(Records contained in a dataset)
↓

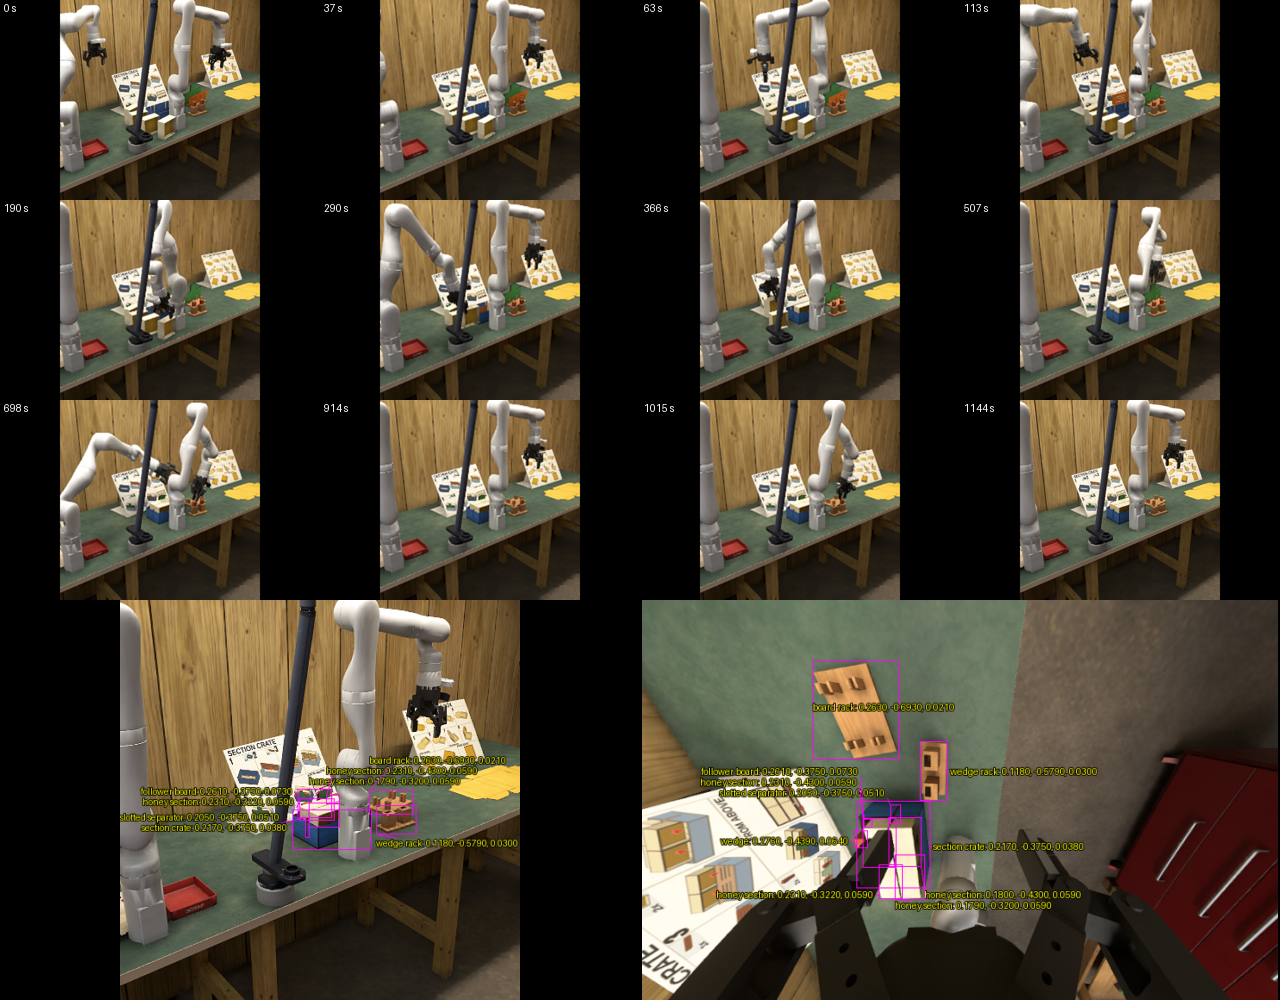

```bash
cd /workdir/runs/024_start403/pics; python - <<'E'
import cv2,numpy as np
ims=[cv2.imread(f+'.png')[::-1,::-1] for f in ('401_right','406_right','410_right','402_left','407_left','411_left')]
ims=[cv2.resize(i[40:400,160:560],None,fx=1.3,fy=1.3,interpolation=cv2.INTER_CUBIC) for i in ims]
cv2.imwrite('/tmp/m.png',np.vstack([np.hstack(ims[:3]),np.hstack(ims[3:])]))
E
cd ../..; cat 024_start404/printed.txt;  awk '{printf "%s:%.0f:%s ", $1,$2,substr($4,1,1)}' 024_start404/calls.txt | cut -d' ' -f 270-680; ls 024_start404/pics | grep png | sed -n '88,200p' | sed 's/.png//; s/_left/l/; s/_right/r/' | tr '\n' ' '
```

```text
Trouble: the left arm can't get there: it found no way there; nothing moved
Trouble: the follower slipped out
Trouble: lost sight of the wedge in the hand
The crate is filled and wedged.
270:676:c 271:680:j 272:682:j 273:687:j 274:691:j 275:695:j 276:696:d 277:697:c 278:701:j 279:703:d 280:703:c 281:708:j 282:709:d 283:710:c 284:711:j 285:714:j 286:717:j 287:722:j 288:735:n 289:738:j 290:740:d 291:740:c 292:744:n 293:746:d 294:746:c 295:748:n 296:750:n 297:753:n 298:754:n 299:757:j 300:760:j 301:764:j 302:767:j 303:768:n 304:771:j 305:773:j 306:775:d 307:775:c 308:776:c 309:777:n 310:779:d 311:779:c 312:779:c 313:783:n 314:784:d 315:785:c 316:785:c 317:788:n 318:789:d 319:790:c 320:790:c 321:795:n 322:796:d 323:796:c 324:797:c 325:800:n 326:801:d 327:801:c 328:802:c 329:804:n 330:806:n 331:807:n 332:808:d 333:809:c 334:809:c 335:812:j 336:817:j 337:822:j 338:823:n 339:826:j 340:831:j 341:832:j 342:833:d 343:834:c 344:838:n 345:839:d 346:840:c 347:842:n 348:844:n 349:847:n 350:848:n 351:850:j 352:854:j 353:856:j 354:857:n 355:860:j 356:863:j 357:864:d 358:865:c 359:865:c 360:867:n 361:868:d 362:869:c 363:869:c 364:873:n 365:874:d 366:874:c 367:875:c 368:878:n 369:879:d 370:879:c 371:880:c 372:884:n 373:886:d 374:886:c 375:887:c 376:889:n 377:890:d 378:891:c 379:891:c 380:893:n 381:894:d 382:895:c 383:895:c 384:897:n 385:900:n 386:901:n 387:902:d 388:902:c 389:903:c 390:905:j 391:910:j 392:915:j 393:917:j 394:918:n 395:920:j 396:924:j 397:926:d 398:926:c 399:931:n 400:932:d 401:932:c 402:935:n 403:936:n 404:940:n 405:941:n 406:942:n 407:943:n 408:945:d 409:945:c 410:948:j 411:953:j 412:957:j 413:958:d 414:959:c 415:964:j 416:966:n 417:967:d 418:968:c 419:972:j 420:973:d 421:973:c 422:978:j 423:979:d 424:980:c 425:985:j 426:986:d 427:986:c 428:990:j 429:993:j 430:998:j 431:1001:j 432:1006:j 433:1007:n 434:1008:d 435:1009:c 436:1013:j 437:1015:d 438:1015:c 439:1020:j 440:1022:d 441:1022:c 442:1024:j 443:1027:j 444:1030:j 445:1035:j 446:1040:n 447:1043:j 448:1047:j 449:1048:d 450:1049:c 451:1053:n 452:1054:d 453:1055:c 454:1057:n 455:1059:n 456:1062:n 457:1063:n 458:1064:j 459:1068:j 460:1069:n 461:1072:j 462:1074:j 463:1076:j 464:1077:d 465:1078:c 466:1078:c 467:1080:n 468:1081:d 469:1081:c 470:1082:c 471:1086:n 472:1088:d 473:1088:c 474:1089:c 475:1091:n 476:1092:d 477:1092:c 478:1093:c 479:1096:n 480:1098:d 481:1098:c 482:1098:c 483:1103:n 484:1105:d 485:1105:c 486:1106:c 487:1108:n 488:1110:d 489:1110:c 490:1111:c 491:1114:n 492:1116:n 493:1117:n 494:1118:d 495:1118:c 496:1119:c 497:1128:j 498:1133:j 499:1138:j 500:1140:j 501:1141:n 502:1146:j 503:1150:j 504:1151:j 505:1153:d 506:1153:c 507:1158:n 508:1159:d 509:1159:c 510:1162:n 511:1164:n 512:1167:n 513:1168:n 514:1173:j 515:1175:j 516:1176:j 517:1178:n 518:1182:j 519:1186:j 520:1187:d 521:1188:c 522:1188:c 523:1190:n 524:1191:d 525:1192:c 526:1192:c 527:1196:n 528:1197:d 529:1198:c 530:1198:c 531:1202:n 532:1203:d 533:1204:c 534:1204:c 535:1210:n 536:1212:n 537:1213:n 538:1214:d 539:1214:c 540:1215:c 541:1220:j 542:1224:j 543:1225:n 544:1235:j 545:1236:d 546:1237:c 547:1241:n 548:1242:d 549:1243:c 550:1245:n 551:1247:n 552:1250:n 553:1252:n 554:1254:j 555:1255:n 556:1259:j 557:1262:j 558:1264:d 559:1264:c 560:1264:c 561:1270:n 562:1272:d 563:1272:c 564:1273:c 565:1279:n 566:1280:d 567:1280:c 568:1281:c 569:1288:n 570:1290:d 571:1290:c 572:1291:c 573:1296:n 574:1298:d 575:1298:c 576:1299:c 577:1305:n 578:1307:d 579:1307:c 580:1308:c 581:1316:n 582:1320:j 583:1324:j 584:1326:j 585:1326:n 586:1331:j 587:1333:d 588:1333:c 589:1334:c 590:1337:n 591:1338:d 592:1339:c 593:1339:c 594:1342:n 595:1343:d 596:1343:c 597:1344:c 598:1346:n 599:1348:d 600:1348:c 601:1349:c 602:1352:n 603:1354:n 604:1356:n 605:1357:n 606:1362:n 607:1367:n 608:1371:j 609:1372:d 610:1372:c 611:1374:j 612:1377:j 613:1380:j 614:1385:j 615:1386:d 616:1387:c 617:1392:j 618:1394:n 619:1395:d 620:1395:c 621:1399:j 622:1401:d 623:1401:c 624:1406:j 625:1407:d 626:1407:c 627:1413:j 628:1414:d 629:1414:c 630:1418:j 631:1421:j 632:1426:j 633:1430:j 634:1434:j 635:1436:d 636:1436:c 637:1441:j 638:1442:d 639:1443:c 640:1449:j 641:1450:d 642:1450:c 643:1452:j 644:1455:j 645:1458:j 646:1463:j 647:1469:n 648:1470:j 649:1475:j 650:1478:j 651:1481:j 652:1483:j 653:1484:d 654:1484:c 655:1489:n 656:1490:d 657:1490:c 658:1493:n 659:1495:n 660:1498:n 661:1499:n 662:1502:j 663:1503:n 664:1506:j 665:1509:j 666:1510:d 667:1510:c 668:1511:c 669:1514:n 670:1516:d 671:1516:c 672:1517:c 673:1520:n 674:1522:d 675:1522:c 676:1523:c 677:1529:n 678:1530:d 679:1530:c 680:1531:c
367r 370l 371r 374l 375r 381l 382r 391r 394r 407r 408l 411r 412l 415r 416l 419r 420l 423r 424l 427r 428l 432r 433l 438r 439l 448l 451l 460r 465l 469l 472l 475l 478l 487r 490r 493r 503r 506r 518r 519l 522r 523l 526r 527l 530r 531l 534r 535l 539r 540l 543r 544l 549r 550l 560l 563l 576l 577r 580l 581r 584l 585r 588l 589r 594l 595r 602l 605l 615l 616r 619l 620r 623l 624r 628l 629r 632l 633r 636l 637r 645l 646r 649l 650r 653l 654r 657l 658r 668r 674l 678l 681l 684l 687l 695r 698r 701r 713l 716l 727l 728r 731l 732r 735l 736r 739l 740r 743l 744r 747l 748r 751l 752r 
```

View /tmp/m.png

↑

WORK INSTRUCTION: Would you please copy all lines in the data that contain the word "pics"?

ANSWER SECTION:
cd /workdir/runs/024_start403/pics; python - <<'E'
cd ../..; cat 024_start404/printed.txt;  awk '{printf "%s:%.0f:%s ", $1,$2,substr($4,1,1)}' 024_start404/calls.txt | cut -d' ' -f 270-680; ls 024_start404/pics | grep png | sed -n '88,200p' | sed 's/.png//; s/_left/l/; s/_right/r/' | tr '\n' ' '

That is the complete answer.